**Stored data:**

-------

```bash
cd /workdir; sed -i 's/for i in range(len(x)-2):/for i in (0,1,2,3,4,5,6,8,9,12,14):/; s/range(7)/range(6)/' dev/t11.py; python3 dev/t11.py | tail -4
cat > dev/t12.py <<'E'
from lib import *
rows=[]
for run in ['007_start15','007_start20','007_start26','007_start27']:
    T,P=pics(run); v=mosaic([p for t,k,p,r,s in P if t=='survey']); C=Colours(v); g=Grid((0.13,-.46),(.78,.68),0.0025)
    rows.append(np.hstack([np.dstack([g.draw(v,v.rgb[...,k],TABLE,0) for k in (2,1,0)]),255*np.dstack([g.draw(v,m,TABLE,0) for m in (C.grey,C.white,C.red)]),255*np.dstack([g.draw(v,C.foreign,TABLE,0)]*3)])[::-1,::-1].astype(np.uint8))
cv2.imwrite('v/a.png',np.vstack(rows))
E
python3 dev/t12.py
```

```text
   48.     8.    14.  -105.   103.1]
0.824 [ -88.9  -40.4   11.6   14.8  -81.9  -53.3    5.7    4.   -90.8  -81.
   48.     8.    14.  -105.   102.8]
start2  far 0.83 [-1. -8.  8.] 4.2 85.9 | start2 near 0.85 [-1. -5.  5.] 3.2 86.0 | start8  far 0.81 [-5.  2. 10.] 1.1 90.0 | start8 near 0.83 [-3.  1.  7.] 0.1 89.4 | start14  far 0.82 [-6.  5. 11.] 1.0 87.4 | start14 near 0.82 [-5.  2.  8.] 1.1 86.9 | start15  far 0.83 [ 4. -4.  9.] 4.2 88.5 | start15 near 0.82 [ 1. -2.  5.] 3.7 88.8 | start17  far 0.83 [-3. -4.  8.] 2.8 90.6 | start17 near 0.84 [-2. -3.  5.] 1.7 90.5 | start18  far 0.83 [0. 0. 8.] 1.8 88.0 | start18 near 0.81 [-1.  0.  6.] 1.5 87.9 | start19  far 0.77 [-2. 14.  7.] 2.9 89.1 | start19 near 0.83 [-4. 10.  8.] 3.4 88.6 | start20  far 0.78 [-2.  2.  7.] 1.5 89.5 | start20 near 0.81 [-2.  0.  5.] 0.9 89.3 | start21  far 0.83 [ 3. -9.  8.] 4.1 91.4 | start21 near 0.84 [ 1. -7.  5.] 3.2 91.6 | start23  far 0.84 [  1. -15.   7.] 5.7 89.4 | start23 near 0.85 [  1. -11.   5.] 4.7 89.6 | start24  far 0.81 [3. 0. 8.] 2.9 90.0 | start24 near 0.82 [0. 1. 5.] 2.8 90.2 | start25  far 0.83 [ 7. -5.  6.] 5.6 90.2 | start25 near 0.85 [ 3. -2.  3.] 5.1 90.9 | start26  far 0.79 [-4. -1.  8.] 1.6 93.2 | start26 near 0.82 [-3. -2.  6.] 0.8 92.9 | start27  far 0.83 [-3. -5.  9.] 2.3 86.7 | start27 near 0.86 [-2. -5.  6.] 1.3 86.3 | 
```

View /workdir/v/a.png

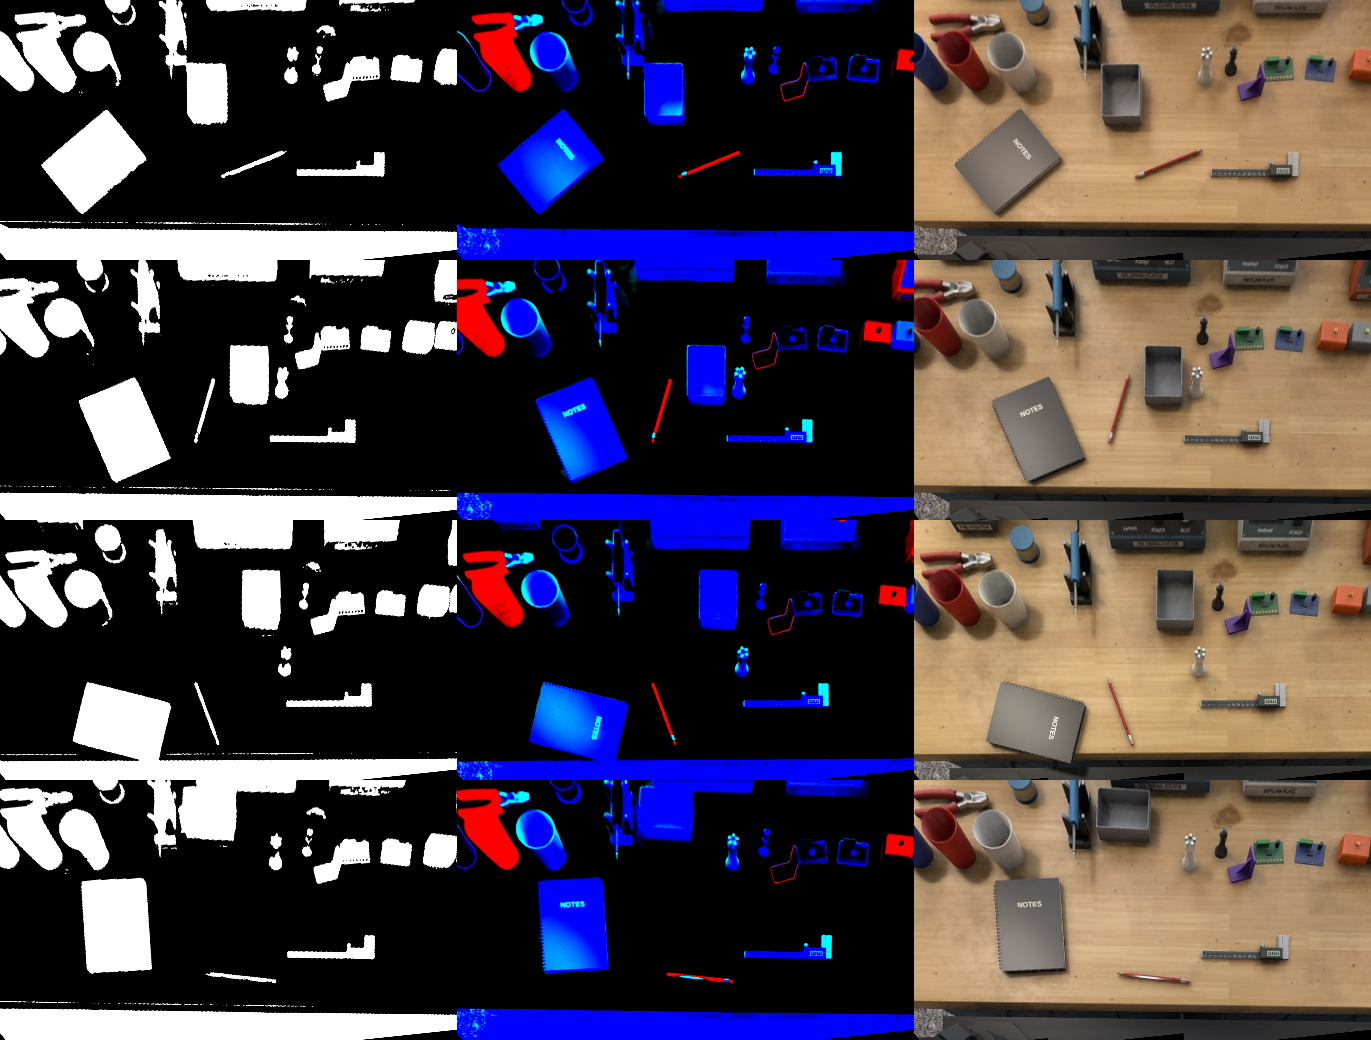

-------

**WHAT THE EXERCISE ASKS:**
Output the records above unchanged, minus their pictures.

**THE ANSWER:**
```bash
cd /workdir; sed -i 's/for i in range(len(x)-2):/for i in (0,1,2,3,4,5,6,8,9,12,14):/; s/range(7)/range(6)/' dev/t11.py; python3 dev/t11.py | tail -4
cat > dev/t12.py <<'E'
from lib import *
rows=[]
for run in ['007_start15','007_start20','007_start26','007_start27']:
    T,P=pics(run); v=mosaic([p for t,k,p,r,s in P if t=='survey']); C=Colours(v); g=Grid((0.13,-.46),(.78,.68),0.0025)
    rows.append(np.hstack([np.dstack([g.draw(v,v.rgb[...,k],TABLE,0) for k in (2,1,0)]),255*np.dstack([g.draw(v,m,TABLE,0) for m in (C.grey,C.white,C.red)]),255*np.dstack([g.draw(v,C.foreign,TABLE,0)]*3)])[::-1,::-1].astype(np.uint8))
cv2.imwrite('v/a.png',np.vstack(rows))
E
python3 dev/t12.py
```

```text
   48.     8.    14.  -105.   103.1]
0.824 [ -88.9  -40.4   11.6   14.8  -81.9  -53.3    5.7    4.   -90.8  -81.
   48.     8.    14.  -105.   102.8]
start2  far 0.83 [-1. -8.  8.] 4.2 85.9 | start2 near 0.85 [-1. -5.  5.] 3.2 86.0 | start8  far 0.81 [-5.  2. 10.] 1.1 90.0 | start8 near 0.83 [-3.  1.  7.] 0.1 89.4 | start14  far 0.82 [-6.  5. 11.] 1.0 87.4 | start14 near 0.82 [-5.  2.  8.] 1.1 86.9 | start15  far 0.83 [ 4. -4.  9.] 4.2 88.5 | start15 near 0.82 [ 1. -2.  5.] 3.7 88.8 | start17  far 0.83 [-3. -4.  8.] 2.8 90.6 | start17 near 0.84 [-2. -3.  5.] 1.7 90.5 | start18  far 0.83 [0. 0. 8.] 1.8 88.0 | start18 near 0.81 [-1.  0.  6.] 1.5 87.9 | start19  far 0.77 [-2. 14.  7.] 2.9 89.1 | start19 near 0.83 [-4. 10.  8.] 3.4 88.6 | start20  far 0.78 [-2.  2.  7.] 1.5 89.5 | start20 near 0.81 [-2.  0.  5.] 0.9 89.3 | start21  far 0.83 [ 3. -9.  8.] 4.1 91.4 | start21 near 0.84 [ 1. -7.  5.] 3.2 91.6 | start23  far 0.84 [  1. -15.   7.] 5.7 89.4 | start23 near 0.85 [  1. -11.   5.] 4.7 89.6 | start24  far 0.81 [3. 0. 8.] 2.9 90.0 | start24 near 0.82 [0. 1. 5.] 2.8 90.2 | start25  far 0.83 [ 7. -5.  6.] 5.6 90.2 | start25 near 0.85 [ 3. -2.  3.] 5.1 90.9 | start26  far 0.79 [-4. -1.  8.] 1.6 93.2 | start26 near 0.82 [-3. -2.  6.] 0.8 92.9 | start27  far 0.83 [-3. -5.  9.] 2.3 86.7 | start27 near 0.86 [-2. -5.  6.] 1.3 86.3 | 
```

View /workdir/v/a.png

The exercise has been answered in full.